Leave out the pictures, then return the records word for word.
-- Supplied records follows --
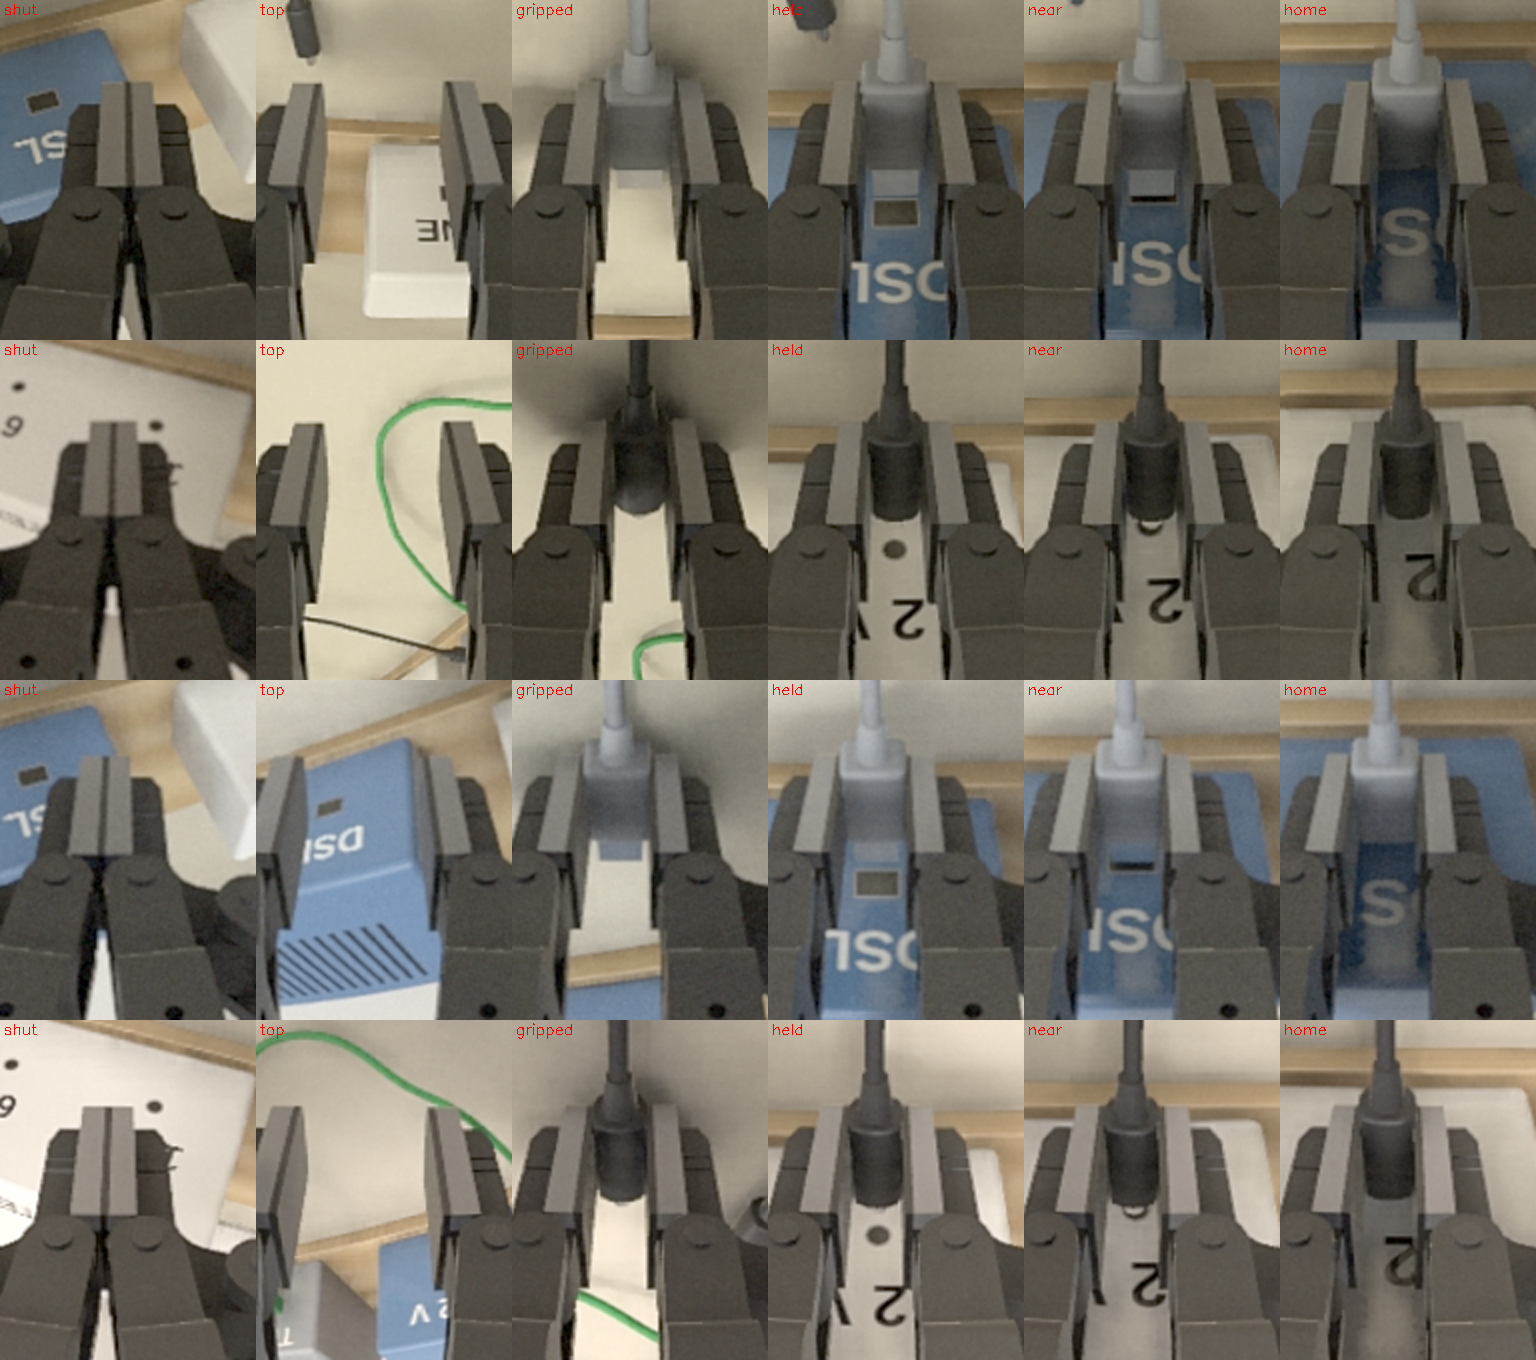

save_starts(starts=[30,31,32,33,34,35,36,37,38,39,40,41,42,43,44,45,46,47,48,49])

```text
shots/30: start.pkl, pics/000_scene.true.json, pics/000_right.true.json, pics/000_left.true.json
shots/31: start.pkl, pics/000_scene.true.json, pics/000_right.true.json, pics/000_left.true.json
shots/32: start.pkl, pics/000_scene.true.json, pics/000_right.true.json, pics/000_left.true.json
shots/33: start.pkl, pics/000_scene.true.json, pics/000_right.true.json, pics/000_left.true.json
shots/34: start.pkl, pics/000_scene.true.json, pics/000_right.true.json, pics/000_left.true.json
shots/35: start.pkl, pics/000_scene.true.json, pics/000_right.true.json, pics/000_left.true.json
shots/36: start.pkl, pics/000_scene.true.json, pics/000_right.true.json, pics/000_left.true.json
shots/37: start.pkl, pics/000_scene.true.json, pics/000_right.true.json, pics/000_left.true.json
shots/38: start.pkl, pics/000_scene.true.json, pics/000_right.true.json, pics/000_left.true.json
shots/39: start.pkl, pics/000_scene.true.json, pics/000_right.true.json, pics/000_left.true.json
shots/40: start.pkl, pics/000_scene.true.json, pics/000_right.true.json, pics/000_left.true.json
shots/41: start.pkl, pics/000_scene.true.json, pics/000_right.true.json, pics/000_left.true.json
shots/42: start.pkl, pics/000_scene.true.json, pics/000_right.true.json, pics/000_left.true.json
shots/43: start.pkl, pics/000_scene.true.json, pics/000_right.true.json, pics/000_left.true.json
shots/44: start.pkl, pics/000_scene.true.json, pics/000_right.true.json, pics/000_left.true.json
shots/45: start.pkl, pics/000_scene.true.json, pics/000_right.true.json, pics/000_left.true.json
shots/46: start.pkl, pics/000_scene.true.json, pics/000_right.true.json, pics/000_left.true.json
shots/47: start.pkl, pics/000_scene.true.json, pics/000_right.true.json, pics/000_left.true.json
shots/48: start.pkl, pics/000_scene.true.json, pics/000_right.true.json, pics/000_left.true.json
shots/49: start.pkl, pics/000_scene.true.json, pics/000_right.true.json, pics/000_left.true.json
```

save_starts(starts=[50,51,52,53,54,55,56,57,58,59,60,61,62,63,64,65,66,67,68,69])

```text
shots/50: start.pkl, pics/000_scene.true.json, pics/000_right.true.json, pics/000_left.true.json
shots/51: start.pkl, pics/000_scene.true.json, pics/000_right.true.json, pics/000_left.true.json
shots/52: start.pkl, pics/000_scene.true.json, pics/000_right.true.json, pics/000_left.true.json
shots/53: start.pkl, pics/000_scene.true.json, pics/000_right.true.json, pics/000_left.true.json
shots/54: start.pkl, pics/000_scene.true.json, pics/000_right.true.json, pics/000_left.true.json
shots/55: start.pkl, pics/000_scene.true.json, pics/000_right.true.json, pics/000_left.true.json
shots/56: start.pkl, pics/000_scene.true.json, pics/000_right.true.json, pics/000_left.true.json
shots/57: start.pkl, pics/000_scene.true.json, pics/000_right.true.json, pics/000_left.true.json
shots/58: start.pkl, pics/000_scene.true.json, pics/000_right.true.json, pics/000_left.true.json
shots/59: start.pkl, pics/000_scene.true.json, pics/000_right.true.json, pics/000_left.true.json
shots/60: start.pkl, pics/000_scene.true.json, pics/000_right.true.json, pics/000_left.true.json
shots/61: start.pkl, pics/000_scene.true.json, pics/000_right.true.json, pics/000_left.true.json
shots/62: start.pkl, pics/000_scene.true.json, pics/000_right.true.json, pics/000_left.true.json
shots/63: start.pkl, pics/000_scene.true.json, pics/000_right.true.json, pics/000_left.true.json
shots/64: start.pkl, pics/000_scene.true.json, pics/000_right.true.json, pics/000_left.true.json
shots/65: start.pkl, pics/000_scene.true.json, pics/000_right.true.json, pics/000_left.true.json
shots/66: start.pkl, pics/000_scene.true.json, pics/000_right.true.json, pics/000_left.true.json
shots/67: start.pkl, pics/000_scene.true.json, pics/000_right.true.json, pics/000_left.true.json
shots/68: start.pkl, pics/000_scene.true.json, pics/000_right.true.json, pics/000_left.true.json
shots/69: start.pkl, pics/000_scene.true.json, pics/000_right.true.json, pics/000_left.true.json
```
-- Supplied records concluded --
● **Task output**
save_starts(starts=[30,31,32,33,34,35,36,37,38,39,40,41,42,43,44,45,46,47,48,49])

```text
shots/30: start.pkl, pics/000_scene.true.json, pics/000_right.true.json, pics/000_left.true.json
shots/31: start.pkl, pics/000_scene.true.json, pics/000_right.true.json, pics/000_left.true.json
shots/32: start.pkl, pics/000_scene.true.json, pics/000_right.true.json, pics/000_left.true.json
shots/33: start.pkl, pics/000_scene.true.json, pics/000_right.true.json, pics/000_left.true.json
shots/34: start.pkl, pics/000_scene.true.json, pics/000_right.true.json, pics/000_left.true.json
shots/35: start.pkl, pics/000_scene.true.json, pics/000_right.true.json, pics/000_left.true.json
shots/36: start.pkl, pics/000_scene.true.json, pics/000_right.true.json, pics/000_left.true.json
shots/37: start.pkl, pics/000_scene.true.json, pics/000_right.true.json, pics/000_left.true.json
shots/38: start.pkl, pics/000_scene.true.json, pics/000_right.true.json, pics/000_left.true.json
shots/39: start.pkl, pics/000_scene.true.json, pics/000_right.true.json, pics/000_left.true.json
shots/40: start.pkl, pics/000_scene.true.json, pics/000_right.true.json, pics/000_left.true.json
shots/41: start.pkl, pics/000_scene.true.json, pics/000_right.true.json, pics/000_left.true.json
shots/42: start.pkl, pics/000_scene.true.json, pics/000_right.true.json, pics/000_left.true.json
shots/43: start.pkl, pics/000_scene.true.json, pics/000_right.true.json, pics/000_left.true.json
shots/44: start.pkl, pics/000_scene.true.json, pics/000_right.true.json, pics/000_left.true.json
shots/45: start.pkl, pics/000_scene.true.json, pics/000_right.true.json, pics/000_left.true.json
shots/46: start.pkl, pics/000_scene.true.json, pics/000_right.true.json, pics/000_left.true.json
shots/47: start.pkl, pics/000_scene.true.json, pics/000_right.true.json, pics/000_left.true.json
shots/48: start.pkl, pics/000_scene.true.json, pics/000_right.true.json, pics/000_left.true.json
shots/49: start.pkl, pics/000_scene.true.json, pics/000_right.true.json, pics/000_left.true.json
```

save_starts(starts=[50,51,52,53,54,55,56,57,58,59,60,61,62,63,64,65,66,67,68,69])

```text
shots/50: start.pkl, pics/000_scene.true.json, pics/000_right.true.json, pics/000_left.true.json
shots/51: start.pkl, pics/000_scene.true.json, pics/000_right.true.json, pics/000_left.true.json
shots/52: start.pkl, pics/000_scene.true.json, pics/000_right.true.json, pics/000_left.true.json
shots/53: start.pkl, pics/000_scene.true.json, pics/000_right.true.json, pics/000_left.true.json
shots/54: start.pkl, pics/000_scene.true.json, pics/000_right.true.json, pics/000_left.true.json
shots/55: start.pkl, pics/000_scene.true.json, pics/000_right.true.json, pics/000_left.true.json
shots/56: start.pkl, pics/000_scene.true.json, pics/000_right.true.json, pics/000_left.true.json
shots/57: start.pkl, pics/000_scene.true.json, pics/000_right.true.json, pics/000_left.true.json
shots/58: start.pkl, pics/000_scene.true.json, pics/000_right.true.json, pics/000_left.true.json
shots/59: start.pkl, pics/000_scene.true.json, pics/000_right.true.json, pics/000_left.true.json
shots/60: start.pkl, pics/000_scene.true.json, pics/000_right.true.json, pics/000_left.true.json
shots/61: start.pkl, pics/000_scene.true.json, pics/000_right.true.json, pics/000_left.true.json
shots/62: start.pkl, pics/000_scene.true.json, pics/000_right.true.json, pics/000_left.true.json
shots/63: start.pkl, pics/000_scene.true.json, pics/000_right.true.json, pics/000_left.true.json
shots/64: start.pkl, pics/000_scene.true.json, pics/000_right.true.json, pics/000_left.true.json
shots/65: start.pkl, pics/000_scene.true.json, pics/000_right.true.json, pics/000_left.true.json
shots/66: start.pkl, pics/000_scene.true.json, pics/000_right.true.json, pics/000_left.true.json
shots/67: start.pkl, pics/000_scene.true.json, pics/000_right.true.json, pics/000_left.true.json
shots/68: start.pkl, pics/000_scene.true.json, pics/000_right.true.json, pics/000_left.true.json
shots/69: start.pkl, pics/000_scene.true.json, pics/000_right.true.json, pics/000_left.true.json
```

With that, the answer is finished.